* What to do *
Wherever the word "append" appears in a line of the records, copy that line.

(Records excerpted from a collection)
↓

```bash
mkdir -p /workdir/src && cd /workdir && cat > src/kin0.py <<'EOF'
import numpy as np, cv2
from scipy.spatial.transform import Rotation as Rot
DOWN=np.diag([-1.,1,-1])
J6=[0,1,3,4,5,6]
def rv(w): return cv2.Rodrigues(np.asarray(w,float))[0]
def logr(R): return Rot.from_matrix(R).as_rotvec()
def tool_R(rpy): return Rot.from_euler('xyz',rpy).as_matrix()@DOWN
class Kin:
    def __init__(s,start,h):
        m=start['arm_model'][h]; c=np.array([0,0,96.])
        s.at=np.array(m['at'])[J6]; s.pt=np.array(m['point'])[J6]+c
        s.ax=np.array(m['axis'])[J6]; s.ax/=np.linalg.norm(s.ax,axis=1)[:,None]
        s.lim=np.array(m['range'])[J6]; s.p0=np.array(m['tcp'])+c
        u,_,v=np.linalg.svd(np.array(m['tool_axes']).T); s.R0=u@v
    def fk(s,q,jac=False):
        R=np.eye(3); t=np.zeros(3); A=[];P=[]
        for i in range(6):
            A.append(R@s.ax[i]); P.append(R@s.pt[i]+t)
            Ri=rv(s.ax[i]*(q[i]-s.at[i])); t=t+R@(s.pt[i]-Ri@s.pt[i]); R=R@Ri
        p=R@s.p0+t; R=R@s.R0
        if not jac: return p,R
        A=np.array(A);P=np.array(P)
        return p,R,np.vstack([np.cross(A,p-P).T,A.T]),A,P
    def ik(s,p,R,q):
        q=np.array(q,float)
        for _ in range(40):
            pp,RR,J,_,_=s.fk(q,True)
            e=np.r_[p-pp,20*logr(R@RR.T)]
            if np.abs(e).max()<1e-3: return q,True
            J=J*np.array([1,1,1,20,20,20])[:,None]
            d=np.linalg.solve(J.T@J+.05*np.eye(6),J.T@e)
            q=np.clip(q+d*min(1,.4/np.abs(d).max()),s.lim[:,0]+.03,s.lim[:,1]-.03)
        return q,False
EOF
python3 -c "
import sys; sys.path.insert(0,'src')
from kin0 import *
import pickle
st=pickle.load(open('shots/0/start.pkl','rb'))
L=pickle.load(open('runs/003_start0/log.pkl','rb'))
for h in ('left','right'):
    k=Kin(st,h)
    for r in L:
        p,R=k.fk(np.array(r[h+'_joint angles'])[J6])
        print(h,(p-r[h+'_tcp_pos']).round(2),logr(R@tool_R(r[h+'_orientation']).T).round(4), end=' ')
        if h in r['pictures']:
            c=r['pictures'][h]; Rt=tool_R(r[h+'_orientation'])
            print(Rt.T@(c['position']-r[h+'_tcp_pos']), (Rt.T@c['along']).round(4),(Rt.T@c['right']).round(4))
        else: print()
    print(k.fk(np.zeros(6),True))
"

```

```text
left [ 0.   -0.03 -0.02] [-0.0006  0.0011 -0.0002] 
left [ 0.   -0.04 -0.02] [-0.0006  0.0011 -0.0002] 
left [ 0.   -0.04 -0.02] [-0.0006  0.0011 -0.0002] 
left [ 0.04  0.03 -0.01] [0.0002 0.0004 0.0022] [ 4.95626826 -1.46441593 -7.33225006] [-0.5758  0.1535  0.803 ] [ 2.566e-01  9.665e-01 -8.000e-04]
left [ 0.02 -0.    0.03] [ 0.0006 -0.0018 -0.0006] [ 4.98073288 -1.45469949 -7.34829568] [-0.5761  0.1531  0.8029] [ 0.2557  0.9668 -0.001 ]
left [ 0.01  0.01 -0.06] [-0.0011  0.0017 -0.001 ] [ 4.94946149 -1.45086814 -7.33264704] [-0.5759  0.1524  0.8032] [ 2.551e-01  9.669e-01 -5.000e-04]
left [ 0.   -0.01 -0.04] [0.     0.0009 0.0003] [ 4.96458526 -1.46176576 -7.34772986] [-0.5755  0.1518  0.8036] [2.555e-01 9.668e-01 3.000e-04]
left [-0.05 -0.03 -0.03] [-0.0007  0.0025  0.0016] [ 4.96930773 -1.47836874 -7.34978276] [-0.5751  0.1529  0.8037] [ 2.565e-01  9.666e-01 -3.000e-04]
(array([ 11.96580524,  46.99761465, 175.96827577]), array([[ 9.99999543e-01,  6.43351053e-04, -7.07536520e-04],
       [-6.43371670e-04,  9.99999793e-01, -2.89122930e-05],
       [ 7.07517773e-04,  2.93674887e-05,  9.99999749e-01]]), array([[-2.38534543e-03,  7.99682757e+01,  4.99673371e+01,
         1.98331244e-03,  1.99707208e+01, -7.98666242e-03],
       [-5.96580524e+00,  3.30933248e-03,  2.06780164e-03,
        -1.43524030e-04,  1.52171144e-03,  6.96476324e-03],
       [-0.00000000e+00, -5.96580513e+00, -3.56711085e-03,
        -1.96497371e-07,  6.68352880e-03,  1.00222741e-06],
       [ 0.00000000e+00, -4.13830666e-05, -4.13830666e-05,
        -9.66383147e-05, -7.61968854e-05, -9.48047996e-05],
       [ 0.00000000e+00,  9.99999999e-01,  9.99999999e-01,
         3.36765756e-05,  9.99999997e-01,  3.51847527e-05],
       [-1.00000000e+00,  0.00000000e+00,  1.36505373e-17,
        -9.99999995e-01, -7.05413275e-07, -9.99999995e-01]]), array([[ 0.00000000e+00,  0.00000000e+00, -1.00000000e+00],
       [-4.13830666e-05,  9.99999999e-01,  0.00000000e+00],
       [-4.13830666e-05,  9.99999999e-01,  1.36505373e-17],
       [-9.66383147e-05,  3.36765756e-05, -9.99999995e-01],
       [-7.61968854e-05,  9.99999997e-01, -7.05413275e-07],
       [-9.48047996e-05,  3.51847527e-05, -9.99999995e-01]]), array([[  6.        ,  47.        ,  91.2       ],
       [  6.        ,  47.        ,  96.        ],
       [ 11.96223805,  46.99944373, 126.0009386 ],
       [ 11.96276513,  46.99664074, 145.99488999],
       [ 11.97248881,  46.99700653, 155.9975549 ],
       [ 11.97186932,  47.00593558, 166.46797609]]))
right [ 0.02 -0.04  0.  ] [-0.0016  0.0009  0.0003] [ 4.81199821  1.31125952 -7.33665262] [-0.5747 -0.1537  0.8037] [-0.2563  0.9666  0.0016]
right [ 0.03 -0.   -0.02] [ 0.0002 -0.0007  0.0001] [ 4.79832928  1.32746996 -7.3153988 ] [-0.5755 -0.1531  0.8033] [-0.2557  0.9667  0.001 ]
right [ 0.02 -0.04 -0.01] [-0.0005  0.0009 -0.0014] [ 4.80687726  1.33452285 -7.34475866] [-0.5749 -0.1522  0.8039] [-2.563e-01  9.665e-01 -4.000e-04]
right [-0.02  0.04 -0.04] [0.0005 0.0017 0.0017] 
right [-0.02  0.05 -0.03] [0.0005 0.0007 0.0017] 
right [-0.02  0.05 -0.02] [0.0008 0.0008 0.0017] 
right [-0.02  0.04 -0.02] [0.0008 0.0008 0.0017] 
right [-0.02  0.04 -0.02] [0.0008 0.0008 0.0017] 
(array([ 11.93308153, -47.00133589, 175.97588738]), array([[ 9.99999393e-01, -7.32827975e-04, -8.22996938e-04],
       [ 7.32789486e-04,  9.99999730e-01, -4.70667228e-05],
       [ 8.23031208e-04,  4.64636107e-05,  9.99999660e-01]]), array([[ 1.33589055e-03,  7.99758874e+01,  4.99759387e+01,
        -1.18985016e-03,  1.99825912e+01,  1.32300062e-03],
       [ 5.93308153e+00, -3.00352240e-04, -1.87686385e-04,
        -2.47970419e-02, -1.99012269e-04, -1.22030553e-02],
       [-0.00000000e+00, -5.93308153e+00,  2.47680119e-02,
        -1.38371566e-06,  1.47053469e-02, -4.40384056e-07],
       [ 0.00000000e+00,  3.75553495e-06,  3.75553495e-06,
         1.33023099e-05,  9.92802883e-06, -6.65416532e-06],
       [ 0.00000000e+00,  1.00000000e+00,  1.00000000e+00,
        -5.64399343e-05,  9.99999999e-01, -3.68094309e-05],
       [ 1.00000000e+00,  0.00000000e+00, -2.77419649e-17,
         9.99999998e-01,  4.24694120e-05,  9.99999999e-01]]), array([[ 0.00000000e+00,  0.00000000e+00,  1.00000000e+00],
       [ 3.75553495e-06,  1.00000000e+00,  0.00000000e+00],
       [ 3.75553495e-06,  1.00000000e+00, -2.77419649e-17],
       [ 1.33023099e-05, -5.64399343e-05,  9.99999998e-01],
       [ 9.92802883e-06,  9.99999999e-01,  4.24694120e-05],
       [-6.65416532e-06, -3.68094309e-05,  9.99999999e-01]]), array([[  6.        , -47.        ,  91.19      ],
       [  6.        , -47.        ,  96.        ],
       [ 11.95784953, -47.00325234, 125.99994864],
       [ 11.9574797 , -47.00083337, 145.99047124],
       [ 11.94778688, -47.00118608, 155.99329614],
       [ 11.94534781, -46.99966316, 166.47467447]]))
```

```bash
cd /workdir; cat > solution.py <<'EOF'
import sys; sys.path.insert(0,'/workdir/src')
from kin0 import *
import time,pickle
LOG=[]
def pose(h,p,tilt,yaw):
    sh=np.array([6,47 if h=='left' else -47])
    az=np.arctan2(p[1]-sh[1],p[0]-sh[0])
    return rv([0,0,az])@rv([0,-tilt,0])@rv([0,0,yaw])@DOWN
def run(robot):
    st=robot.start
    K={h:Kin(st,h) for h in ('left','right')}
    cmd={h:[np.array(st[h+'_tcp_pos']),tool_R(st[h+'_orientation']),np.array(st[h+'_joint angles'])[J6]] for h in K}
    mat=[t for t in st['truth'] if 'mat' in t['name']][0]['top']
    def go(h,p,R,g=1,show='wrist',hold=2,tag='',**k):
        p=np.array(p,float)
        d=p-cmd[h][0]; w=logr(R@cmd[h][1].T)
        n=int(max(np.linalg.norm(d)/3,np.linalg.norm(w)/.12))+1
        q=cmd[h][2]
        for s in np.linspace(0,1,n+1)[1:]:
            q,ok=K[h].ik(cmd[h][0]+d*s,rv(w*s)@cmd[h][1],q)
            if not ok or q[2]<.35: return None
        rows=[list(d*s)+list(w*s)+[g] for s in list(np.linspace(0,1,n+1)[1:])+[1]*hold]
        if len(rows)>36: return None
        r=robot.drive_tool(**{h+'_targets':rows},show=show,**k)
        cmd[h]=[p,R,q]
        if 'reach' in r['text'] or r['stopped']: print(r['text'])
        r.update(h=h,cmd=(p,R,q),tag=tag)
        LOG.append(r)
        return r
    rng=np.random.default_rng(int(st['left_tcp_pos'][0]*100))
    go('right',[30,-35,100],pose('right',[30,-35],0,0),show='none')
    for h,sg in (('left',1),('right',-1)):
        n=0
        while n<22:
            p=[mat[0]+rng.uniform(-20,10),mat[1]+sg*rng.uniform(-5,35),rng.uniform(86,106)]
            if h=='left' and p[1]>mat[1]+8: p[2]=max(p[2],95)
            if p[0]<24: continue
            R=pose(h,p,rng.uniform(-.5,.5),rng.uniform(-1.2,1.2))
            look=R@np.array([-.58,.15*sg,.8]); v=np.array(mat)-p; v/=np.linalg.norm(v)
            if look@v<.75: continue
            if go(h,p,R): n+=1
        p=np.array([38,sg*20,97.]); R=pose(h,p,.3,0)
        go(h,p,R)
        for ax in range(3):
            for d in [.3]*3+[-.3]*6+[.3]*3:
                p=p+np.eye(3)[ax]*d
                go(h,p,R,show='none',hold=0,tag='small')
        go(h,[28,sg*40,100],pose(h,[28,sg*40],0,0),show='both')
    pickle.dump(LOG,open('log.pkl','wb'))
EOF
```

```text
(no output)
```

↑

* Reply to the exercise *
            A.append(R@s.ax[i]); P.append(R@s.pt[i]+t)
        LOG.append(r)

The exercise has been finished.